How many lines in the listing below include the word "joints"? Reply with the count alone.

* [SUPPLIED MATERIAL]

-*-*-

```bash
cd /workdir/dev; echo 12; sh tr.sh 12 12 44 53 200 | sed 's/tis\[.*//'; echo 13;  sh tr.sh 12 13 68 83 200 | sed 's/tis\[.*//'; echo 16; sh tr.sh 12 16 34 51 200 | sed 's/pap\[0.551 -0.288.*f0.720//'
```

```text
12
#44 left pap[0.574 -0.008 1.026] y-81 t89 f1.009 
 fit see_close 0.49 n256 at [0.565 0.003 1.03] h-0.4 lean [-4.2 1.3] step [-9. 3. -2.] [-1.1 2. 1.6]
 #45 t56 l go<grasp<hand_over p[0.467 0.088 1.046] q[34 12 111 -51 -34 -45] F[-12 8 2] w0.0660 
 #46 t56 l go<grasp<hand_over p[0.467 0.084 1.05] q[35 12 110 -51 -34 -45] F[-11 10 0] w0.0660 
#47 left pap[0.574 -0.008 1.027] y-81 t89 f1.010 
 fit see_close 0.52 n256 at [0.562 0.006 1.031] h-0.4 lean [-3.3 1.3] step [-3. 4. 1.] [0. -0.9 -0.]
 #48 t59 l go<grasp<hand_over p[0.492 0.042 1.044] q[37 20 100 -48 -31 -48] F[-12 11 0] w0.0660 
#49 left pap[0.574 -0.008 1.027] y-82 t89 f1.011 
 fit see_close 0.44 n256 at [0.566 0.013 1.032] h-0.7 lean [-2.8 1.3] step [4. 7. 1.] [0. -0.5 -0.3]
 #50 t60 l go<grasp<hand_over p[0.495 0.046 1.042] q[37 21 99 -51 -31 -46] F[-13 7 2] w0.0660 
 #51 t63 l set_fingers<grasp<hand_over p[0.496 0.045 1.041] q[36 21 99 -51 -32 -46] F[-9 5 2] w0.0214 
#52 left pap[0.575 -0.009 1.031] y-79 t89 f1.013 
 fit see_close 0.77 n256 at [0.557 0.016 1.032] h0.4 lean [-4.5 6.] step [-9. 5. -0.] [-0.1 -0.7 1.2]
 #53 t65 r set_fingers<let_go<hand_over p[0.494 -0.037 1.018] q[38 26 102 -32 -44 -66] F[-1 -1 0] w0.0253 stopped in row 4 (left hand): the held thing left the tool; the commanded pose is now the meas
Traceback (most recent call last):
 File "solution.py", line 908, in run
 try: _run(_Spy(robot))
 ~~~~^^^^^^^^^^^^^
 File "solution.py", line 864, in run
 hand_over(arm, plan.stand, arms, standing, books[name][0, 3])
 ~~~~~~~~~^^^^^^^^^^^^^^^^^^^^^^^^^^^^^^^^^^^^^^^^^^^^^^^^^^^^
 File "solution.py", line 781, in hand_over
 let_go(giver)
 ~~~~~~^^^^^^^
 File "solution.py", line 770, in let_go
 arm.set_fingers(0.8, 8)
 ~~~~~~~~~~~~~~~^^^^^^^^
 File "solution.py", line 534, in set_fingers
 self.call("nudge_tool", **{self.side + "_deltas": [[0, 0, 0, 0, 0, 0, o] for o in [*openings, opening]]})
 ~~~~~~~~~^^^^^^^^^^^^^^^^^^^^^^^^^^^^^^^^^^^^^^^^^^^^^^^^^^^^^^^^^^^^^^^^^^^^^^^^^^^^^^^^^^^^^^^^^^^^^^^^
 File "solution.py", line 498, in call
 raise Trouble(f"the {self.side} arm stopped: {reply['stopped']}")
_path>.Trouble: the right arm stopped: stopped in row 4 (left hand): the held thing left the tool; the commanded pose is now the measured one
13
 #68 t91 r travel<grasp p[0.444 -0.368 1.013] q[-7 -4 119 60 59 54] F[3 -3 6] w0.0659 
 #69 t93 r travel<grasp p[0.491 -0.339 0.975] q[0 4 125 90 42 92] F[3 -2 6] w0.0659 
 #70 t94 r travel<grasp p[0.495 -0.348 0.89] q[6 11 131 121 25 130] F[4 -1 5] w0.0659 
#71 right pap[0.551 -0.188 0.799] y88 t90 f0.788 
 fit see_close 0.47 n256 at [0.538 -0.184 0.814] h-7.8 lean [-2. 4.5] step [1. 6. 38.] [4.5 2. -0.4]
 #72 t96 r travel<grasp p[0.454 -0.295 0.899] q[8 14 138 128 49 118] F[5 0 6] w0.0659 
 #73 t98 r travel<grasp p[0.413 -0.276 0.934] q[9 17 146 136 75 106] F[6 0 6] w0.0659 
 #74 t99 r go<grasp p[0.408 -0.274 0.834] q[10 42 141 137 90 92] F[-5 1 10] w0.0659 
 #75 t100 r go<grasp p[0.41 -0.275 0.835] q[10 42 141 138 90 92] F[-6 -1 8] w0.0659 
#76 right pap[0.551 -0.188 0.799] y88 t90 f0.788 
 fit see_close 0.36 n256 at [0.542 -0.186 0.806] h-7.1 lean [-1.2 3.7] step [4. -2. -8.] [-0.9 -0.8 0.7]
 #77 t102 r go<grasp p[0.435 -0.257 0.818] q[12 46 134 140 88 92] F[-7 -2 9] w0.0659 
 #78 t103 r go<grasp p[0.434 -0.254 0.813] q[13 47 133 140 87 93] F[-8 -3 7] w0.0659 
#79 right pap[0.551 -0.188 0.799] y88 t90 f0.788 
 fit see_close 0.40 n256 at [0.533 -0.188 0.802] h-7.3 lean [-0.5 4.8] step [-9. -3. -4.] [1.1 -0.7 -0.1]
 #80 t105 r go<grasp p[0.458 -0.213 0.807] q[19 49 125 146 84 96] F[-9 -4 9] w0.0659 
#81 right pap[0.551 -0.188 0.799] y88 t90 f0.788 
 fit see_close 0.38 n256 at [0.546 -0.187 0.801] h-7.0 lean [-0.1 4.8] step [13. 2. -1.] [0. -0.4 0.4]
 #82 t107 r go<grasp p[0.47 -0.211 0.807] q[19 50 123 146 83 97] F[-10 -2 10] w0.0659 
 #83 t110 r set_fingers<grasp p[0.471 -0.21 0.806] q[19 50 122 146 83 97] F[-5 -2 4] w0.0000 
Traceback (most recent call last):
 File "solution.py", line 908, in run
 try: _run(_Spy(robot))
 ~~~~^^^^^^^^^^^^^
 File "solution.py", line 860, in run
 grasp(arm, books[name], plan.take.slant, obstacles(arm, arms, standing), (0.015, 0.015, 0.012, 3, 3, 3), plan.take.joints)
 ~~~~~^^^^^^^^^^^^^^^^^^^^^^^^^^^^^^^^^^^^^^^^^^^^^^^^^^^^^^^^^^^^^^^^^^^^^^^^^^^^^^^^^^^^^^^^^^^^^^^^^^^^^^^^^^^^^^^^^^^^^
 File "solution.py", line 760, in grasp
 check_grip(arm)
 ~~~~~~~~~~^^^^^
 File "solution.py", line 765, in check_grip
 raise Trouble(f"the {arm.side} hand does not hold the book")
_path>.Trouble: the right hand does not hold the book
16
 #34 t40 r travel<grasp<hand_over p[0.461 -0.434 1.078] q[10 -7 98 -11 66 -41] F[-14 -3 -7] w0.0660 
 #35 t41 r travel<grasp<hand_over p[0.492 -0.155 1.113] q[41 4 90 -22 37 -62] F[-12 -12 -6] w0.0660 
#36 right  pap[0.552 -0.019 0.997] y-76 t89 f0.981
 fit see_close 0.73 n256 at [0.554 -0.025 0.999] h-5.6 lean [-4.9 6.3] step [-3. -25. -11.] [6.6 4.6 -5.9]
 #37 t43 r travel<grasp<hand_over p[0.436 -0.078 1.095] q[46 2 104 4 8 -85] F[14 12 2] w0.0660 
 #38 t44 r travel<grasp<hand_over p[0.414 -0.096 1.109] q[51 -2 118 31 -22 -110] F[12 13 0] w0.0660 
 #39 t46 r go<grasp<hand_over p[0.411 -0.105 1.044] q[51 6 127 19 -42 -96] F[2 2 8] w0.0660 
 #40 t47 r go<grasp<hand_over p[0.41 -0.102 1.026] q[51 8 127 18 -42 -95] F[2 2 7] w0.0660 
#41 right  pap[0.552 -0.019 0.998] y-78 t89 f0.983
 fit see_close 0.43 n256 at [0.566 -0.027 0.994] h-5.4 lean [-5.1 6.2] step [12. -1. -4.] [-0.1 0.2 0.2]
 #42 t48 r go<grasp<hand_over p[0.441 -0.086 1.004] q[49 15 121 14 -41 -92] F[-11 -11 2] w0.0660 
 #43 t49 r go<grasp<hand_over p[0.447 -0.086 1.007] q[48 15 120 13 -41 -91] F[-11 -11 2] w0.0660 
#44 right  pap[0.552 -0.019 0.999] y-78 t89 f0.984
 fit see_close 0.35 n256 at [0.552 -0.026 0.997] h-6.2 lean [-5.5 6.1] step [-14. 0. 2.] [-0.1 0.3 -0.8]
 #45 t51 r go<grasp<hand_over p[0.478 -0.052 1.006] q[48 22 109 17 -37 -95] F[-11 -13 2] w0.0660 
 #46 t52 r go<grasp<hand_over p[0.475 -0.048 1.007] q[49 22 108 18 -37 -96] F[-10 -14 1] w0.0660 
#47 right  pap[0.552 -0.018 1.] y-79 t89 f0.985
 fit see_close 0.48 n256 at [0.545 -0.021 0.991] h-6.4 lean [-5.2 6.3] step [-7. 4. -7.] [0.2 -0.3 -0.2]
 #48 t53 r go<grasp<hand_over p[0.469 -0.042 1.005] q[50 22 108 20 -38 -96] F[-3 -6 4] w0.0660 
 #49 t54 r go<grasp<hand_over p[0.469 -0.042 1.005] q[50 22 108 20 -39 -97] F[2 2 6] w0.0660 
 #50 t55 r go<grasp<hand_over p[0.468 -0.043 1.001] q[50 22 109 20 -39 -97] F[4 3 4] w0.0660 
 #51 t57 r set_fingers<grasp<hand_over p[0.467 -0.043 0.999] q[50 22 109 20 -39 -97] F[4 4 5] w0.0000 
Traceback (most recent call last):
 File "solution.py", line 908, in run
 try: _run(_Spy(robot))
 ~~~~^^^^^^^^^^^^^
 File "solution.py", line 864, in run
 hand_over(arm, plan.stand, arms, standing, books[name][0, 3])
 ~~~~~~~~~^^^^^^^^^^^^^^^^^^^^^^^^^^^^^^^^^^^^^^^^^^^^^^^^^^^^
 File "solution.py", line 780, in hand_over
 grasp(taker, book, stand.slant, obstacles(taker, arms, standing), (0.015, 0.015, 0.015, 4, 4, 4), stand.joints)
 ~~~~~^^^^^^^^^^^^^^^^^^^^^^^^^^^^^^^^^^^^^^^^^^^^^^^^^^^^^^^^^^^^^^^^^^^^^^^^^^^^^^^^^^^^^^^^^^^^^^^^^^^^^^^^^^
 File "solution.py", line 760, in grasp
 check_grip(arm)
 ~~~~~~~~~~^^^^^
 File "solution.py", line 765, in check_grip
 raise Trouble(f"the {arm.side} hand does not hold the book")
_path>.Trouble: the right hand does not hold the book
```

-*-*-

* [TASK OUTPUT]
2